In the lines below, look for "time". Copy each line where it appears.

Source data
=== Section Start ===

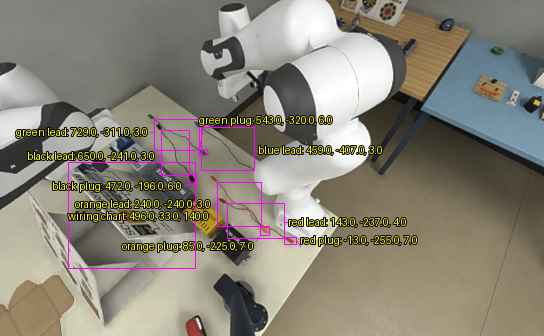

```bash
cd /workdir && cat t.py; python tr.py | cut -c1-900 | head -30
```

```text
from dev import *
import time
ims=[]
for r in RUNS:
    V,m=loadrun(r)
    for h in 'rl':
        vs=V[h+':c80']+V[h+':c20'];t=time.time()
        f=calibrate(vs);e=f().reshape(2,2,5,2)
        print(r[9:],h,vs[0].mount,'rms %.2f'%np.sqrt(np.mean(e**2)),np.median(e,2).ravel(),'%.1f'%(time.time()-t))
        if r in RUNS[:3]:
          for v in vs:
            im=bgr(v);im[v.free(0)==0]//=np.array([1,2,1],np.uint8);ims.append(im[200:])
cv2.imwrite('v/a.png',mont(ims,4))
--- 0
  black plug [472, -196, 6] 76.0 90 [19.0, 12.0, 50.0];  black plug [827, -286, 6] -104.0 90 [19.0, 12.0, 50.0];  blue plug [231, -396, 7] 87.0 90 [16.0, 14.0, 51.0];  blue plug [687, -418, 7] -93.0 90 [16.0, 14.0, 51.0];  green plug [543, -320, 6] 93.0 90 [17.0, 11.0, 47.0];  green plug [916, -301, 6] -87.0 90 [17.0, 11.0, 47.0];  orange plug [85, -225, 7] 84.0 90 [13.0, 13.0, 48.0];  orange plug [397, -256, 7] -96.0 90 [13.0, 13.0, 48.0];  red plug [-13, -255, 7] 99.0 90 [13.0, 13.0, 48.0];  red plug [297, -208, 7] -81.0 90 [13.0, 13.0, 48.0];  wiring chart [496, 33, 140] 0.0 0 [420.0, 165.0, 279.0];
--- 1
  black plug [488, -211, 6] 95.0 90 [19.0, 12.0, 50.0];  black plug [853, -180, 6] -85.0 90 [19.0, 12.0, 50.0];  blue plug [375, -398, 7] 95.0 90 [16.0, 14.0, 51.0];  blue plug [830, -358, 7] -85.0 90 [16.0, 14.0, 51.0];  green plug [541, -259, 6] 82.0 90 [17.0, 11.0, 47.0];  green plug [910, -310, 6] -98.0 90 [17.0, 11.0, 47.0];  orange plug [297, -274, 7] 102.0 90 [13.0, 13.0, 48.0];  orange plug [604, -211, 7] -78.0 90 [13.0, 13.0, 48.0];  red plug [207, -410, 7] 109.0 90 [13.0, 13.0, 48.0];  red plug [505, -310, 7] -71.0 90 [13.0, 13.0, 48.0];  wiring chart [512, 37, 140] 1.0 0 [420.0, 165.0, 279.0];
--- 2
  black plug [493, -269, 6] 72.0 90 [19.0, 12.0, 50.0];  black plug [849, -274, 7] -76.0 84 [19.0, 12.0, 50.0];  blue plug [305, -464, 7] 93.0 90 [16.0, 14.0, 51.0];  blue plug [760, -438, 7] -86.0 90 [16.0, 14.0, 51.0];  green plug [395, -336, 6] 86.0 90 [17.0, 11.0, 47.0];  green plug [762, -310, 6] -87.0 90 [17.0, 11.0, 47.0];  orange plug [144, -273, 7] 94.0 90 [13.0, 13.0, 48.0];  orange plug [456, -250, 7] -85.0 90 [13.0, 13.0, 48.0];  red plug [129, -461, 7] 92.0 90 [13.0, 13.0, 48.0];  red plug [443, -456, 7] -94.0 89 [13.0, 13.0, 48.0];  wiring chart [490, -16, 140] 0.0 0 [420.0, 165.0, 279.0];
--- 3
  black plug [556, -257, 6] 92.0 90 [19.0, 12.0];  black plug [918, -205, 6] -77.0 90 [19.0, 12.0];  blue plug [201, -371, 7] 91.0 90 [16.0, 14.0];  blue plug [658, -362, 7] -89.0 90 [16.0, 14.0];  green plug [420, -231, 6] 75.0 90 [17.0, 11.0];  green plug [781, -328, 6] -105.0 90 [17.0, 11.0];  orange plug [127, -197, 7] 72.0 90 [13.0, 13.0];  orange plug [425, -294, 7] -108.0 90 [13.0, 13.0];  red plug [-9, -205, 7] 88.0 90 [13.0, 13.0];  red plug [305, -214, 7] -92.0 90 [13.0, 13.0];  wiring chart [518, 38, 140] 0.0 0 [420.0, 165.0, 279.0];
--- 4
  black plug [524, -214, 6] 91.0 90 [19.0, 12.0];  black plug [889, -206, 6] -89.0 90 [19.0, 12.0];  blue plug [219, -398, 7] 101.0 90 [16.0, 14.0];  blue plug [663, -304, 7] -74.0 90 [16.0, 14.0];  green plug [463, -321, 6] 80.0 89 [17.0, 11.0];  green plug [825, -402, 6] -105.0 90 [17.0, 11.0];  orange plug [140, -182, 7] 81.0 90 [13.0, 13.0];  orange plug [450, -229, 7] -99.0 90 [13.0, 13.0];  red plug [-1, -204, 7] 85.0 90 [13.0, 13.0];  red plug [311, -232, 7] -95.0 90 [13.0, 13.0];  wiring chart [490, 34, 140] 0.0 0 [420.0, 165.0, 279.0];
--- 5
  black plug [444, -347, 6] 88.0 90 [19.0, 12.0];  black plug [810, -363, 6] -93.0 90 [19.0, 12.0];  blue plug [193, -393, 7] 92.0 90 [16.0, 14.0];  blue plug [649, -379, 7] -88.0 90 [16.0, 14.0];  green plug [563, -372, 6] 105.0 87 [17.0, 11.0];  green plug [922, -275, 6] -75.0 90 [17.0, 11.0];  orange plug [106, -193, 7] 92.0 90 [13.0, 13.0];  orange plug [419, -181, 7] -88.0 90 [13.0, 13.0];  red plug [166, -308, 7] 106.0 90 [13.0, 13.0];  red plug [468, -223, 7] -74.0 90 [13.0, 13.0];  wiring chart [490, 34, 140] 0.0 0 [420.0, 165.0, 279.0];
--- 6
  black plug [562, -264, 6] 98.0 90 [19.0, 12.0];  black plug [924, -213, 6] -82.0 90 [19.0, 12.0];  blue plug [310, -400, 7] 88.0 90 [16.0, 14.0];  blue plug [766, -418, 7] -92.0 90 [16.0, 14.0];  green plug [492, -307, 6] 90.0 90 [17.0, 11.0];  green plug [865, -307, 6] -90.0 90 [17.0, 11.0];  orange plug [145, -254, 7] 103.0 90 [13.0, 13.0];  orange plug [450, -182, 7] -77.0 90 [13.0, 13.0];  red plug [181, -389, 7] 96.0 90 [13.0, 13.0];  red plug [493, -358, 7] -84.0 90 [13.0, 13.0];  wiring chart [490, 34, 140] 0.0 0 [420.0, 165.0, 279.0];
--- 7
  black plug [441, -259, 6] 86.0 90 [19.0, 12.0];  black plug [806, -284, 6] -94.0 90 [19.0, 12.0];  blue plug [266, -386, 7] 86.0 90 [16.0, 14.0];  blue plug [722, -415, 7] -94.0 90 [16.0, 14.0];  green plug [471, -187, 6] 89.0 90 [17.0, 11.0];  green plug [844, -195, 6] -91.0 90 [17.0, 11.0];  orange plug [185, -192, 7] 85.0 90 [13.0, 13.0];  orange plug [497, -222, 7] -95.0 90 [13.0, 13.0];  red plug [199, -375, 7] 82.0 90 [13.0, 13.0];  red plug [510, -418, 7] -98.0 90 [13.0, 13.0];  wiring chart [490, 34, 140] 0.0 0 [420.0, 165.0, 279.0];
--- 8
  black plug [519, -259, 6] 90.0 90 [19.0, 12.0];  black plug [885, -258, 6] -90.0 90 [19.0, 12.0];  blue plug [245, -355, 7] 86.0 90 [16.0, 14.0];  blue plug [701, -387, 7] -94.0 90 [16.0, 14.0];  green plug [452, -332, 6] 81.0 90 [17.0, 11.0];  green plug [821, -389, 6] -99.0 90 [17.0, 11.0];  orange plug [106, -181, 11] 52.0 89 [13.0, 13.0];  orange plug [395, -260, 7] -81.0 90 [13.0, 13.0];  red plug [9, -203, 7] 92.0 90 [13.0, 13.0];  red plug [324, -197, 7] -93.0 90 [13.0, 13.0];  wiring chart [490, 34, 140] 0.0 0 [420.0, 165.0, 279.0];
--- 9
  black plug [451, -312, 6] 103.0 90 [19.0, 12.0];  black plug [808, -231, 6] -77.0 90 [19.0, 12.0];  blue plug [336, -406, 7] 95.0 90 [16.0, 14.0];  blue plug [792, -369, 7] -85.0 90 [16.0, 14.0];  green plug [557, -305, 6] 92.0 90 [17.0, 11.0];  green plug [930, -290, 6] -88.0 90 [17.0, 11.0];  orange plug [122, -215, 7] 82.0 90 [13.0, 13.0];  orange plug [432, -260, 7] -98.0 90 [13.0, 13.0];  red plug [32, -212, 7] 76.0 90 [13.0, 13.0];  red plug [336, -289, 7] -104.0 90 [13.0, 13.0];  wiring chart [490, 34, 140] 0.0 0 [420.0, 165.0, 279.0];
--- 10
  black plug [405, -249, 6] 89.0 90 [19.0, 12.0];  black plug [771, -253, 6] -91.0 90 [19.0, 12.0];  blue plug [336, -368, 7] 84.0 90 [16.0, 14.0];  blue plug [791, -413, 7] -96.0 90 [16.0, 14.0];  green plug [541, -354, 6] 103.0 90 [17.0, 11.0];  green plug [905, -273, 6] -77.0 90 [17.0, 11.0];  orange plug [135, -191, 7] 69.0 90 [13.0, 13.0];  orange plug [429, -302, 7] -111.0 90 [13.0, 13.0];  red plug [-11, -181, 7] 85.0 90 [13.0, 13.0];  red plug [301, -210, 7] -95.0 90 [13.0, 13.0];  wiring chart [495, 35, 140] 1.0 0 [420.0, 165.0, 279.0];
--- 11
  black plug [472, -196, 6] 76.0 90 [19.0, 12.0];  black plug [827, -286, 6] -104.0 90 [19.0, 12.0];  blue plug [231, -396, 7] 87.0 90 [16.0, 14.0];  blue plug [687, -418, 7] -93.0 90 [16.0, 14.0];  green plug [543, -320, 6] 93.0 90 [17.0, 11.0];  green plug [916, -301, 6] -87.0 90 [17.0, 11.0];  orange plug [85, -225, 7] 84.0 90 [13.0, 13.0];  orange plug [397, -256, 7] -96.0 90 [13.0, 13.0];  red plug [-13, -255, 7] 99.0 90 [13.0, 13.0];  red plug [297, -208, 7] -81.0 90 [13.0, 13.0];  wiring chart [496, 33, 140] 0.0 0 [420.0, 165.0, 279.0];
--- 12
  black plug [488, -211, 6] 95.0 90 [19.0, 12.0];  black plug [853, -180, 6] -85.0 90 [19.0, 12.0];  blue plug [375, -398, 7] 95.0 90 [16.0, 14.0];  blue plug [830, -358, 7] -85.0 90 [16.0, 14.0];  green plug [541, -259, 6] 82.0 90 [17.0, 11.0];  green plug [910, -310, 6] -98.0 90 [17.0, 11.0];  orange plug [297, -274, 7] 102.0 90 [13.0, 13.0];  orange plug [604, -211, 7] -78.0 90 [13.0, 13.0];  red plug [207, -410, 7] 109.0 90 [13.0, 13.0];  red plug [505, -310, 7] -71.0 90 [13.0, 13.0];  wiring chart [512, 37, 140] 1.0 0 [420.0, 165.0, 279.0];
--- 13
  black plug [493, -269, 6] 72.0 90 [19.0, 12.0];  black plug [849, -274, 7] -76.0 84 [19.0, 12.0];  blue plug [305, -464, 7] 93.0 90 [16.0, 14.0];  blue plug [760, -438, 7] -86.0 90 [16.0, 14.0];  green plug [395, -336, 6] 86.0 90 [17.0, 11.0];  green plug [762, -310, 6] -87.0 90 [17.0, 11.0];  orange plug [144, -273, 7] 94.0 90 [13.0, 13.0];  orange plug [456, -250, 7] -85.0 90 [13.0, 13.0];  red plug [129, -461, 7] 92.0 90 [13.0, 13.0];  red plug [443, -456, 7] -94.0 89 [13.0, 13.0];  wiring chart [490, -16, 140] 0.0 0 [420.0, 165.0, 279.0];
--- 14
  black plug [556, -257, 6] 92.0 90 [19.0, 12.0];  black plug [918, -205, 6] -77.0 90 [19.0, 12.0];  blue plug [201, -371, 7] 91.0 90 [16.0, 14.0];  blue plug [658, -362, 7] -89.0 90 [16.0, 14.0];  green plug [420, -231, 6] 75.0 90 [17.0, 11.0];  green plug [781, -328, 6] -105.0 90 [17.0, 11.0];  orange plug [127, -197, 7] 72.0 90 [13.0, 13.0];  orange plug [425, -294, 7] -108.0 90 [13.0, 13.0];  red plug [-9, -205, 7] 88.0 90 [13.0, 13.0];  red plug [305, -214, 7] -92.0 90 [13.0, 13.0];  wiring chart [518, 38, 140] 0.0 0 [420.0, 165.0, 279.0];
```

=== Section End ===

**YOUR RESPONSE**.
import time
        vs=V[h+':c80']+V[h+':c20'];t=time.time()
        print(r[9:],h,vs[0].mount,'rms %.2f'%np.sqrt(np.mean(e**2)),np.median(e,2).ravel(),'%.1f'%(time.time()-t))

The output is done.